Emerging growth company ☐
If an emerging growth company, indicate by check mark if the registrant has elected not to use the extended transition period for complying with any new or revised financial accounting standards provided pursuant to Section 13(a) of the Exchange Act. ☐
Item 1.01. Entry into a Material Definitive Agreement
Credit Facility Amendment
On November 19, 2024, The Dun & Bradstreet Corporation (“D&B Corporation”), an indirect subsidiary of Dun & Bradstreet Holdings, Inc. (the “Company”), entered into an Amendment No. 9 (the “Ninth Amendment”) to its Credit Agreement, dated February 8, 2019 (as the same has been amended, restated, amended and restated or otherwise modified from time to time prior to the date hereof, the “Credit Agreement”), by and among, inter alios, D&B Corporation, Star Intermediate III, LLC (“Star Intermediate III”), an indirect subsidiary of the Company and the holding company of D&B Corporation, the other subsidiaries of D&B Corporation party thereto as guarantors, the institutions party thereto as lenders and Bank of America, N.A., as administrative agent.
The Ninth Amendment amended the Credit Agreement to, among other things, reduce the applicable margin for the 2022 Incremental Term B-2 Loans (as defined in the Credit Agreement) by 0.50% overall, resulting in a margin spread of SOFR plus 2.25% per annum, or the applicable base rate plus 1.25% per annum, in each case, with a 0.25% stepdown in the applicable margin so long as D&B Corporation maintains a rating of at least BB- (stable) from Standard & Poor’s Investors Ratings Services and at least Ba3 from Moody’s Investors Service.
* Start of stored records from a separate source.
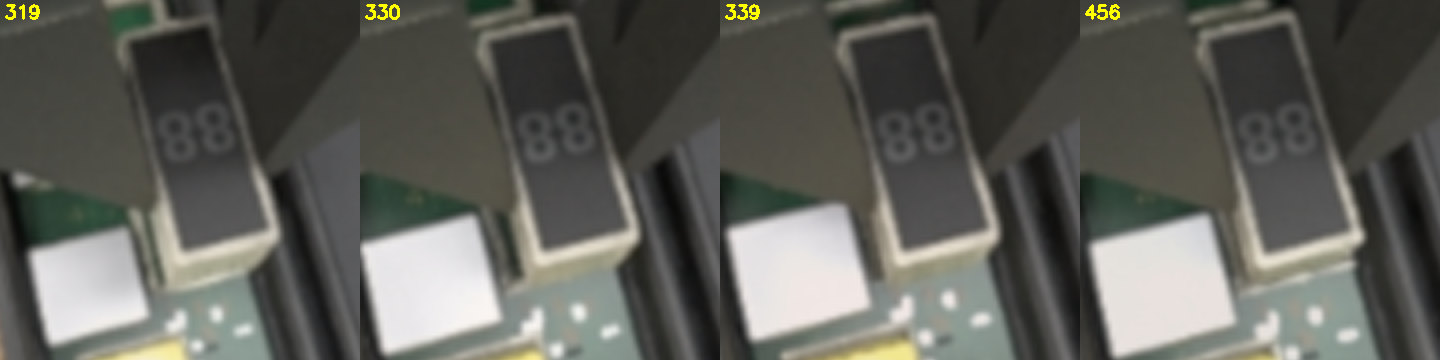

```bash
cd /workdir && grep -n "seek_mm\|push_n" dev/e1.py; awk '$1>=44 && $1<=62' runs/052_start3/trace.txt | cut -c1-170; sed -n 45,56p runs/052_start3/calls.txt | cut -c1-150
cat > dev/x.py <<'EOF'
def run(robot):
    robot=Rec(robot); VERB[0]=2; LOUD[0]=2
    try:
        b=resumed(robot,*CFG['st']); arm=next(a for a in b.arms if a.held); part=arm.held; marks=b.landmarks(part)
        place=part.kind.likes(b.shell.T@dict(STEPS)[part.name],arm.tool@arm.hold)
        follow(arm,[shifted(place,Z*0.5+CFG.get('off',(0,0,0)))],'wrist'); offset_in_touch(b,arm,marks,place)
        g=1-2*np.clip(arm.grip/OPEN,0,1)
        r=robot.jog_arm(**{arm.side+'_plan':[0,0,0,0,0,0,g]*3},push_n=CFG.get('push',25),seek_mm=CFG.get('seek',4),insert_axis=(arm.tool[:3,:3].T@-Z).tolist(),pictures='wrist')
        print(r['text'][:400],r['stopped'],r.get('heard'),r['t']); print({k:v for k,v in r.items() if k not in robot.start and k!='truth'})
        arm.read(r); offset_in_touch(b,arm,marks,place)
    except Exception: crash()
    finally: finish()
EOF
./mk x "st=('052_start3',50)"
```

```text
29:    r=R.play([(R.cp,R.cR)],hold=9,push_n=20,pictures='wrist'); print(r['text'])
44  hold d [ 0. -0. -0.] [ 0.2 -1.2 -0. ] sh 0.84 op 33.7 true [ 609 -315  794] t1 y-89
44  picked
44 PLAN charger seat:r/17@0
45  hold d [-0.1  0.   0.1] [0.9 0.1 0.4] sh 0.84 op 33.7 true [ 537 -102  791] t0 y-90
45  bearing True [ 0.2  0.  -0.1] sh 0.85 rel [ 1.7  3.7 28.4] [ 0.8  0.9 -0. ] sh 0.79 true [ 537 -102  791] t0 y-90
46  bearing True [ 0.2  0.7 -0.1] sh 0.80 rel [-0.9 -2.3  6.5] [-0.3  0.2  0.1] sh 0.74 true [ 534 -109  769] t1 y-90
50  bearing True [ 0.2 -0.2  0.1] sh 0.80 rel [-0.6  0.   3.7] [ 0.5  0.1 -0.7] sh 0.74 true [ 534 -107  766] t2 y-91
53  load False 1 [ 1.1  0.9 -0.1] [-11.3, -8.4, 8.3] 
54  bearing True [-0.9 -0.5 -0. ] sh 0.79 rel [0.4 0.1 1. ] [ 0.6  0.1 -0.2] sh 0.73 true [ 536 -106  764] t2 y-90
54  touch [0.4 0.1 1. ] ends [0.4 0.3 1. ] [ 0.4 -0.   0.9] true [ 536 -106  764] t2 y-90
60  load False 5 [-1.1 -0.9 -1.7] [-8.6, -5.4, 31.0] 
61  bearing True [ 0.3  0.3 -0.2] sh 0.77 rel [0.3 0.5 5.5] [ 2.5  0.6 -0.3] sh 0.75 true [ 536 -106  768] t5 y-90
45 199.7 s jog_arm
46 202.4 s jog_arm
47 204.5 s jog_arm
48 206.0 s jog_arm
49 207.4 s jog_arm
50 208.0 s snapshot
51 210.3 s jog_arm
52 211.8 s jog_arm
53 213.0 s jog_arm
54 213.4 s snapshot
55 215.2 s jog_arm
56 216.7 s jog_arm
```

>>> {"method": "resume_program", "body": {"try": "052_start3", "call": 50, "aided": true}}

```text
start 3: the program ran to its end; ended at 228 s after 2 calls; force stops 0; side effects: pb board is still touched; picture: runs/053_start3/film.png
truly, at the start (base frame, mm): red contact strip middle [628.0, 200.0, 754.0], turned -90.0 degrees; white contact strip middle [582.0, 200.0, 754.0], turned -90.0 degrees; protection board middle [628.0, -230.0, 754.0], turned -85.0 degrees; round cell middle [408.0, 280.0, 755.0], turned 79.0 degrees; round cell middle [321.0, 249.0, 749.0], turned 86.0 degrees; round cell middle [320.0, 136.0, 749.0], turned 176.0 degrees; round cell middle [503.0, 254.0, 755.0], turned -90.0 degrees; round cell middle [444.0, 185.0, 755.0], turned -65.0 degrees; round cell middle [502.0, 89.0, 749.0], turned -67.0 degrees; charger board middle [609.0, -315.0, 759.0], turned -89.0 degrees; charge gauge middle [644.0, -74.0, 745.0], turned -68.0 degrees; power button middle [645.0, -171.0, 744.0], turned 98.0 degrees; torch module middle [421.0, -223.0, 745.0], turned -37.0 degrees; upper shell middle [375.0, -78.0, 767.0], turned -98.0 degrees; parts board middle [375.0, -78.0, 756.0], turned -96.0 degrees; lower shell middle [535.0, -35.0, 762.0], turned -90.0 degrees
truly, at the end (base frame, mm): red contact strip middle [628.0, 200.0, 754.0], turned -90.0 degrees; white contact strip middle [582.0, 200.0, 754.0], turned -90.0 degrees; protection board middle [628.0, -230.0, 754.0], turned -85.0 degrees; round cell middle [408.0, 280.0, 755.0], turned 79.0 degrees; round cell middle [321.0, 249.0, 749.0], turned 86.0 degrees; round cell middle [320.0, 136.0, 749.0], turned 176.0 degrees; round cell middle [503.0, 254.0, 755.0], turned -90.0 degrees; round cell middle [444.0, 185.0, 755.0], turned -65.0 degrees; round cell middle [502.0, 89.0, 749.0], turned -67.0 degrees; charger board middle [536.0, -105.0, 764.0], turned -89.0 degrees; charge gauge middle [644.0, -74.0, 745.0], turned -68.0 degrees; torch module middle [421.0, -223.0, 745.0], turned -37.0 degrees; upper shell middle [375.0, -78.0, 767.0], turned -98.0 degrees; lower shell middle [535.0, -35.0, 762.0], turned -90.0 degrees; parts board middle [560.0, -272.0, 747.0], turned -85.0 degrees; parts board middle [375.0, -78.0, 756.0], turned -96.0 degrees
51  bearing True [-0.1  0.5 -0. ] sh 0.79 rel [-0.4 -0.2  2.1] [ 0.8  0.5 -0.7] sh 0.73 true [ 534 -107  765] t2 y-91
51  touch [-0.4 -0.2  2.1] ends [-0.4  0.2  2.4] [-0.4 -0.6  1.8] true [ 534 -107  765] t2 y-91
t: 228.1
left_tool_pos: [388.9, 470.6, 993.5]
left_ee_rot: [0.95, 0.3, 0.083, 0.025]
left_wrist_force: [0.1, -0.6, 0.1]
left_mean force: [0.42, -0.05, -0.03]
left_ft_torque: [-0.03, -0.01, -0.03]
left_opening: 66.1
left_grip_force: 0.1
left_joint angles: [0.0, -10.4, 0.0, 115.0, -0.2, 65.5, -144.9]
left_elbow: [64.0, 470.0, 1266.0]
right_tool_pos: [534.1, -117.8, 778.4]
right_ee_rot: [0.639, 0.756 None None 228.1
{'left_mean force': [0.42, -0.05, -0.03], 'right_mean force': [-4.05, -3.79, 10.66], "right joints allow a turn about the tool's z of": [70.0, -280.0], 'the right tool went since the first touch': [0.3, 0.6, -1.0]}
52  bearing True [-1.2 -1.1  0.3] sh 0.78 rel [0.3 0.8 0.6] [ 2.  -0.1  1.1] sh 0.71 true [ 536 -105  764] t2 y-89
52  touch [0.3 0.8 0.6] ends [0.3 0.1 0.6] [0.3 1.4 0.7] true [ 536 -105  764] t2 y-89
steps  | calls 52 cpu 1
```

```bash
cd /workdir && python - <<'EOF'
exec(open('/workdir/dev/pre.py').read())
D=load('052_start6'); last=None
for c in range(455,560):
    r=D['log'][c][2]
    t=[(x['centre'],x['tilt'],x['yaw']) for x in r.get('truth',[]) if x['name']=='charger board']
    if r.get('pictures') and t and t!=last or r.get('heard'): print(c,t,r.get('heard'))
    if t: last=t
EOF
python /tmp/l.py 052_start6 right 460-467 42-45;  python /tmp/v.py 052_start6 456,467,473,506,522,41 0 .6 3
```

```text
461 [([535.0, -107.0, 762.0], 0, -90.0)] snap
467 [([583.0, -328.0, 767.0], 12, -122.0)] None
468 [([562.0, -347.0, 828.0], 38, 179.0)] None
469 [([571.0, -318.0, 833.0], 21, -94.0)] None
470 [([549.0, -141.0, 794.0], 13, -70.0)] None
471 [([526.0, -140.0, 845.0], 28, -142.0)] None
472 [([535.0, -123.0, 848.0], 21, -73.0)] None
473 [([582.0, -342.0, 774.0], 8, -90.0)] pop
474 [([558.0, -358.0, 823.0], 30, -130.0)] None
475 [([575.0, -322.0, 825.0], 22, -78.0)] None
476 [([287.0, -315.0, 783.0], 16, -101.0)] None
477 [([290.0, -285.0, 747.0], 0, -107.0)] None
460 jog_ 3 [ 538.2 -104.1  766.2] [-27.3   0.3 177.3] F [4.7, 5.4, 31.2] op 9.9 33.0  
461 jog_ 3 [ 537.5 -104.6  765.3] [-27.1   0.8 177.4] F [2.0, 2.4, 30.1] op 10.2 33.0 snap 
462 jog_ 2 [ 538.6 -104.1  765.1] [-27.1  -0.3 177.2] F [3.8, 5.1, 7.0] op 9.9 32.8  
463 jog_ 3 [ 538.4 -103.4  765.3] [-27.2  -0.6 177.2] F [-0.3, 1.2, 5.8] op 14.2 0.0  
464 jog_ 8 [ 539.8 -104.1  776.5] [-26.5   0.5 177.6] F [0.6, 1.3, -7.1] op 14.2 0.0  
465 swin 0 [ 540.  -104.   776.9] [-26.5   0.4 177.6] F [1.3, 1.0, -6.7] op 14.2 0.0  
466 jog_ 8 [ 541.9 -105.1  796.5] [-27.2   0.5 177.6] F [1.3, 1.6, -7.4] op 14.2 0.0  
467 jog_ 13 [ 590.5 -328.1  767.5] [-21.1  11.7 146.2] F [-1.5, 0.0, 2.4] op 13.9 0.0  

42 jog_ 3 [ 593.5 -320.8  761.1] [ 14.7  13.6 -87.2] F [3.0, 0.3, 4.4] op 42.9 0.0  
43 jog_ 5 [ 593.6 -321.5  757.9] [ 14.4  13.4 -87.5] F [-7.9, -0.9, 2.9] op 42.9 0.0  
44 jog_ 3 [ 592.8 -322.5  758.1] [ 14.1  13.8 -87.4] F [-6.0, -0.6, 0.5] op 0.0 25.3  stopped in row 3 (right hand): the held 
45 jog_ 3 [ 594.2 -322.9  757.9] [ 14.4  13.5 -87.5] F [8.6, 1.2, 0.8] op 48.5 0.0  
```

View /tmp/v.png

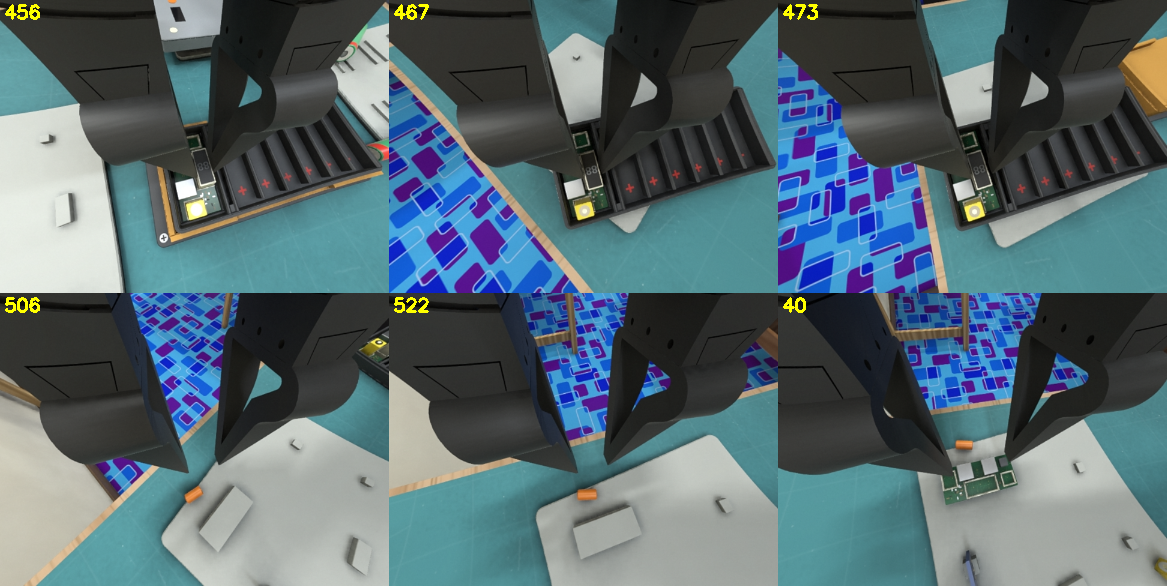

The Company did not incur additional debt in connection with the Ninth Amendment.
The foregoing description of the Ninth Amendment does not purport to be complete and is qualified in its entirety by reference to the full text of the Ninth Amendment, which is filed as Exhibit 10.1 to this Current Report on Form 8-K and incorporated herein by reference.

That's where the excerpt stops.